Buna göre kentte düşük eğitim düzeyine sahip kadınların büyük ölçüde düşük ücretli ve çoğu zaman da kayıt dışı işlerde çalışabiliyor. Bu kadınların işgücüne katılımlarını engelleyen sosyo-kültürel gerekçeler de var. Yetersiz ücretlerle, uzun çalışma saatleri boyunca ve sosyal güvenceden yoksun çalışan bu kadınların bulundukları sosyal çevredeki algı “görüldüğü gibi düşük ücretlerle ve uygun olmayan koşullarda iş ortamı var, bu nedenle kız çocukları büyüdüklerinde bu tür bir ortamla karşılaşacakları için eğitim için yatırım yapmaya da gerek yok” biçiminde oluşabiliyor. Bu nedenle yetersiz katılım çıkmazı algısının önüne geçilmesi ve kentin varoşlarındaki kız çocuklarının eğitimine önem verilmesi, özellikle de mesleki eğitime yönelik çalışmaların yapılması bir zorunluluk.

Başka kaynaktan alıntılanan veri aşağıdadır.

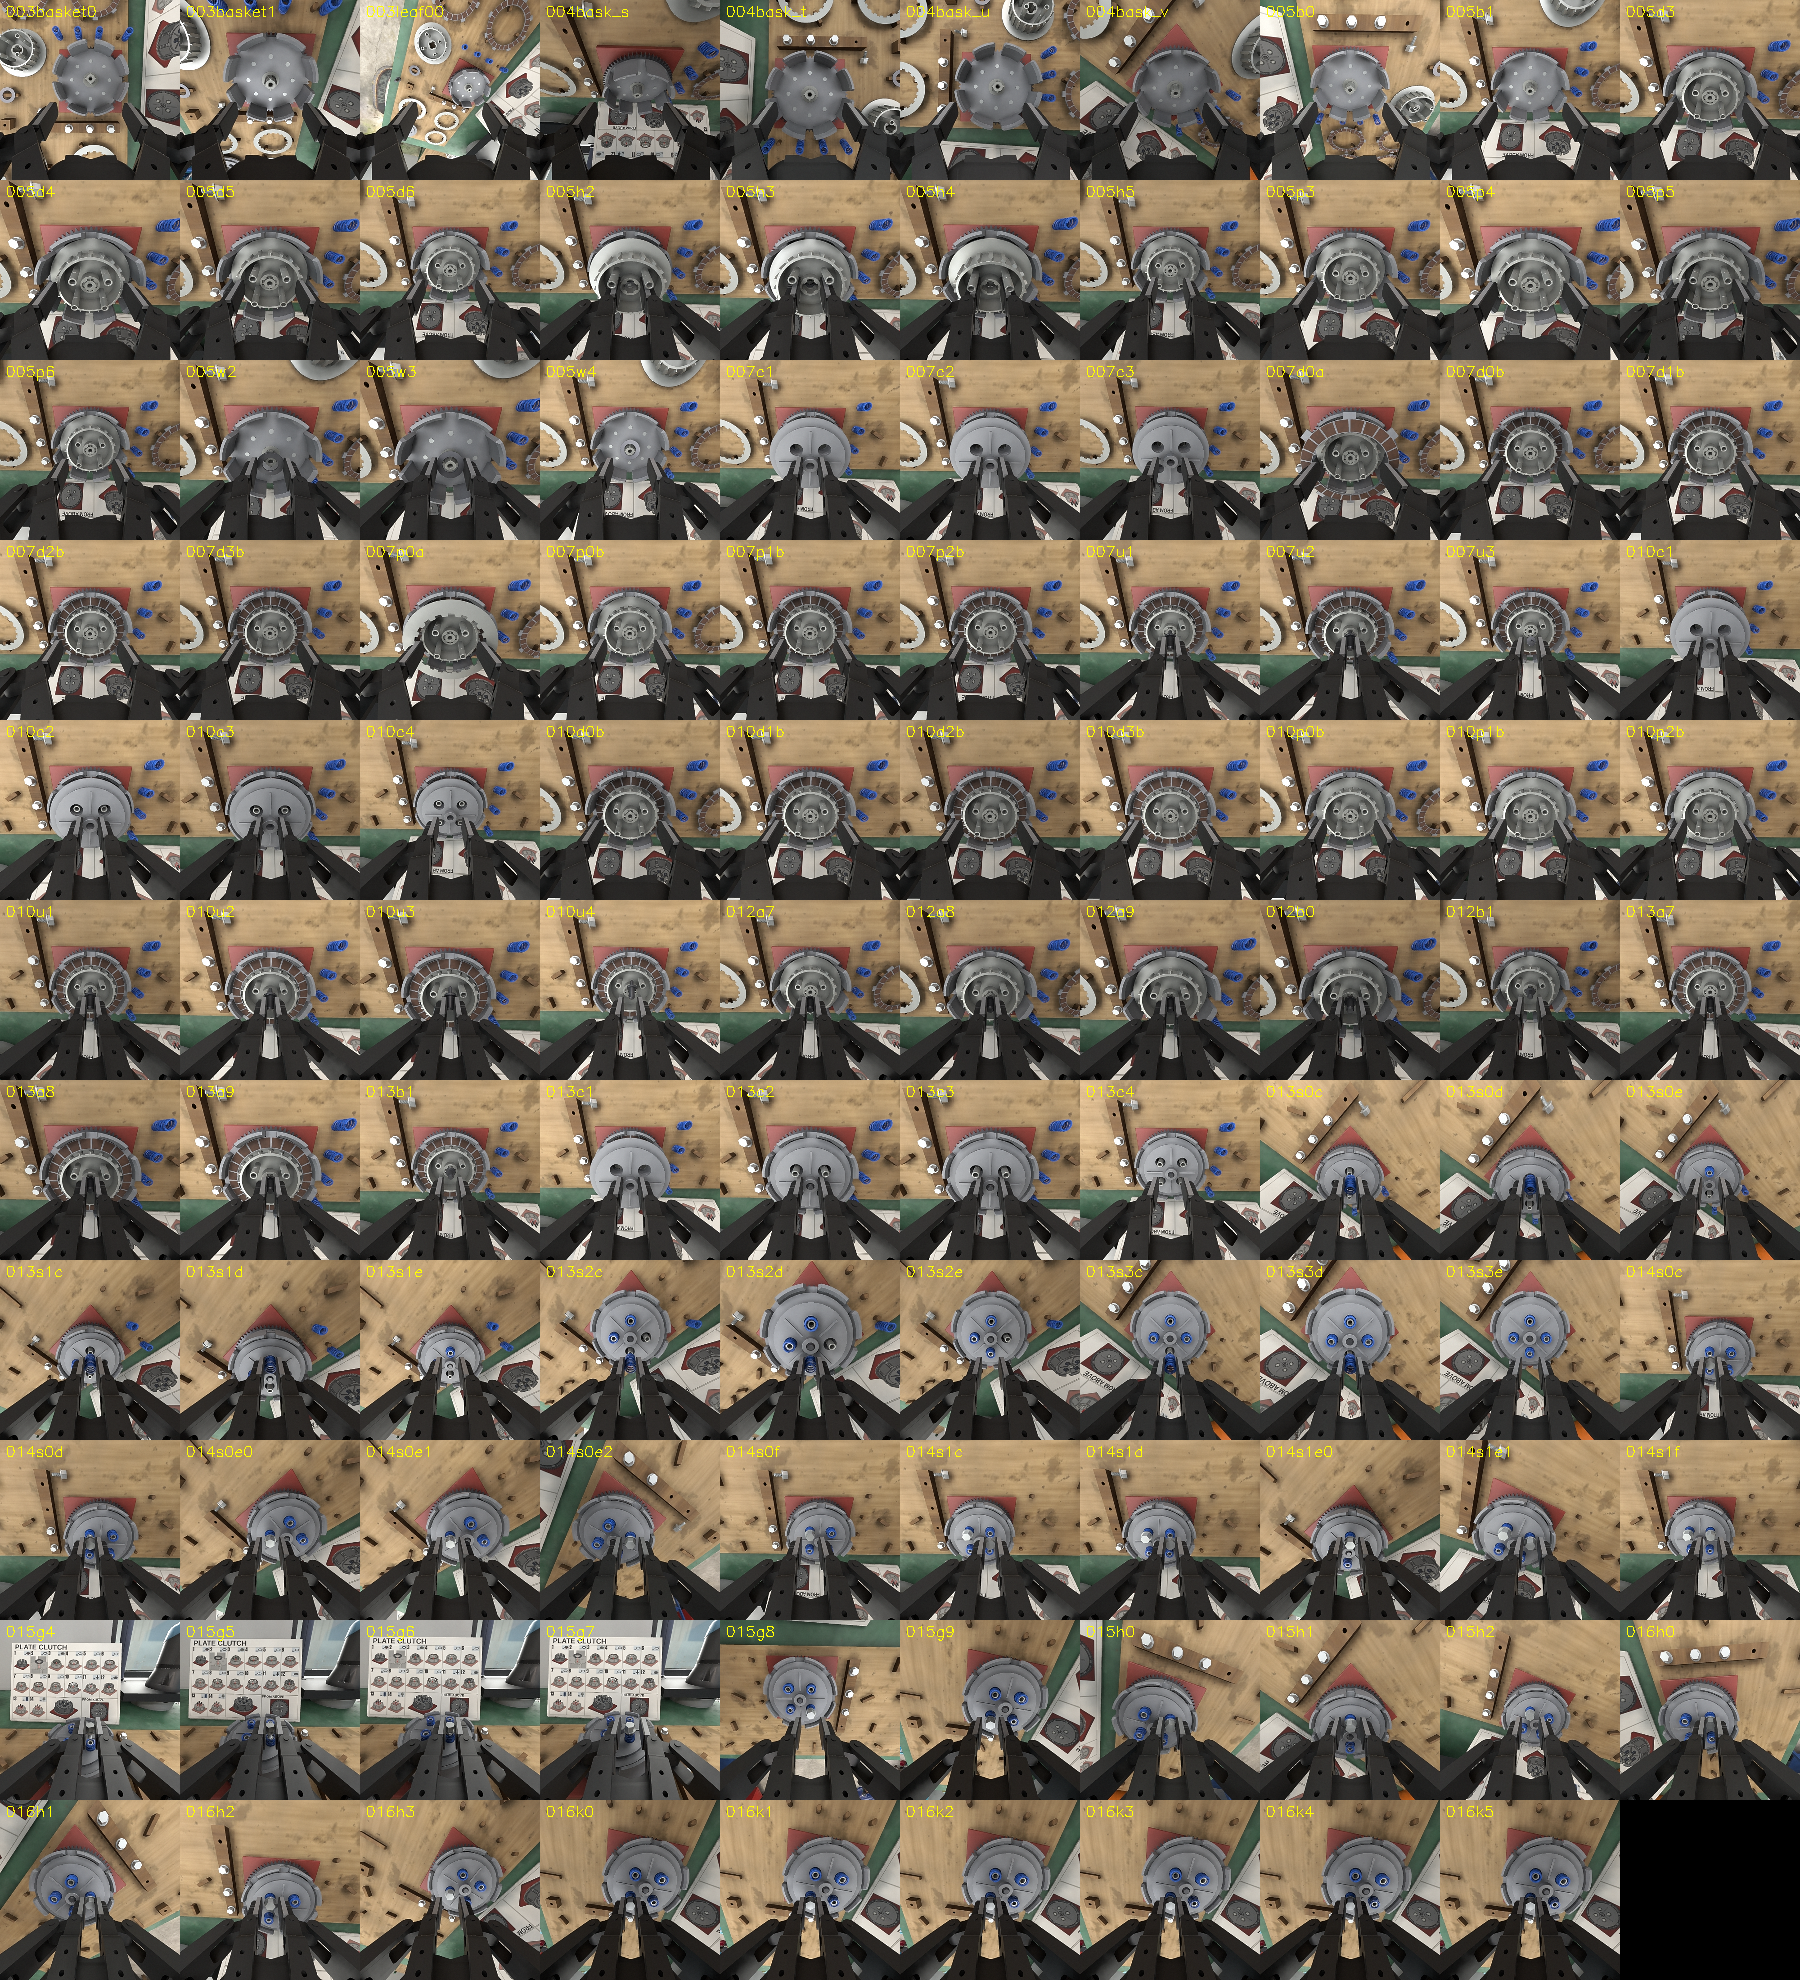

Kilit meslekler daha fazla bilgi temelli

Günümüzde kilit sektörlerdeki meslekler daha fazla bilgi temelli olup, yaratıcı düşünme, problem çözme becerileri gelişmiş bireylerin istihdam edilebileceği bir gelişim gösteriyor. Bu nedenle öncelikle iyi bir temel eğitim almış olma gereği var. Ülkemizde ise bunun tam tersi bir gelişim gözleniyor. Son yıllarda olumlu gelişmeler olmakla beraber mesleki eğitime yöneltme açısından bir bakıma “son çare” algısı içinde değerlendiriliyor. Bu durum elbette ki kadınların mesleki eğitime yönlendirilmesini de olumsuz etkiliyor.

Ülkemizde kadın eğitimi ve istihdamı açısından önemli bir unsur olan kırsal kesimden kente göç olgusu dikkate alındığında önümüzdeki dönemde kente göç eden nüfus içindeki kadınları bekleyen önemli sorun işgücüne katılım güçlüğüdür. Çünkü eğitim düzeyi düşük kadınlar kırsal kesimde ev işleri ve tarım sektöründe aile işçisi olarak çalışırken, kentte buna uygun bir yapı bulunmadığı için çalışma yaşamına katılımları güç oluyor. Söz konusu kesim kentte yine vasıfsız işgücünün talip olduğu ve çoğu sosyal güvencesi olmayan düşük ücretli işlere talip olacaklar ve bu durum hem toplumsal cinsiyet eşitliği, hem de işgücü piyasasında kadın emeğinin sömürülmesi gibi bir olumsuzluğun sürmesi anlamına geliyor. Öksüz’ün belirttiği gibi (2007) kentteki kadının erkeklere oranla daha fazla işsizlik riski ile karşı karşıya kalmasının temel nedeni eğitim düzeylerinin daha düşük olması ve işgücü piyasasının gerektirdiği niteliklere sahip olmamalarıdır. Kentte yaşayan kadınların eğitim düzeyleri arttıkça ve gerekli nitelikleri kazandıkça işgücüne katılım oranlarının hızla arttığı da gözleniyor. Bu durum kadın eğitimine ve sektörel ihtiyaçlara dönük mesleki eğitime önem verilmesi gerektiğinin bir göstergesi.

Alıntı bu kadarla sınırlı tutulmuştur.